Toxoplasma gondii antigens GRA1 (p24) and SAG1 (p30): a comparison of their stimulatory influence on T-cell activation and cytokine expression in in vitro cultures.

The influence of recombinant cell surface SAG1 (rp30) and secretory GRA1 (rp24) antigens (Ag) on T-cell activation and cytokine induction in vitro was compared. T-cell activity and the level of IFN-gamma, IL-10 and IL-12 expression in rp30-immunized T cells were considerably increased in the presence of rp30 Ags. IgG2a and IgG1 antibodies (Ab) were detected in sera of rp24- and rp30-immunized mice, with the secretory rp24 Ag having induced significantly higher titer of IgG1 Ab.
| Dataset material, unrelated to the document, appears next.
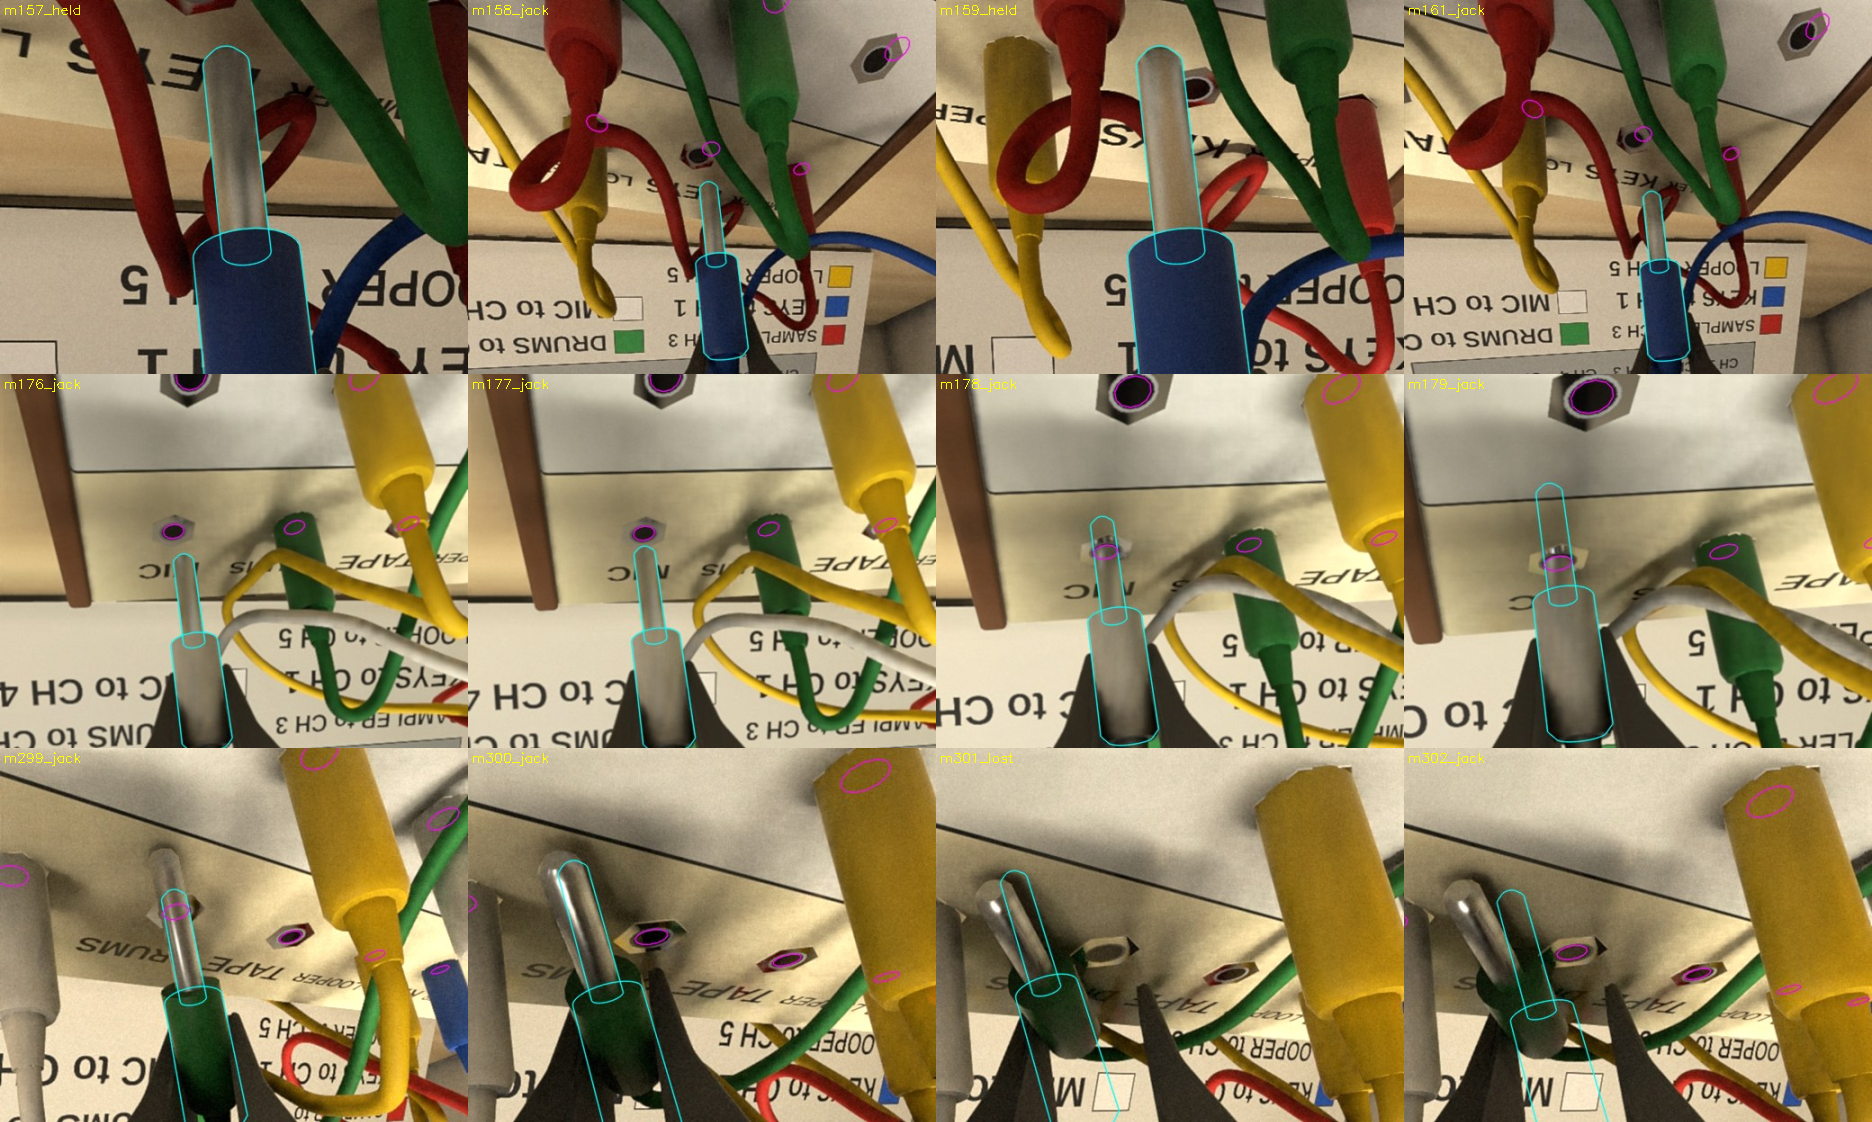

In vitro, the greater antigenicity of surface rp30 Ag was notable based on the level of T-cell activation, and cytokine synthesis suggestive of the participation of Th1 cells. Although, IFN-gamma expression by rp24 Ag was lower compared to rp30 Ag, the synthesis of both IgG2a and IgG1 Abs reflects the protective nature of rp24 Ag. We have generated two recombinant Toxoplasma gondii Ags that demonstrated differences in antigenicity in vitro. It would be interesting to evaluate the mechanism(s) of immunity induced by SAG1 (p30) and GRA1 (p24) Ags against infection with T. gondii in vivo.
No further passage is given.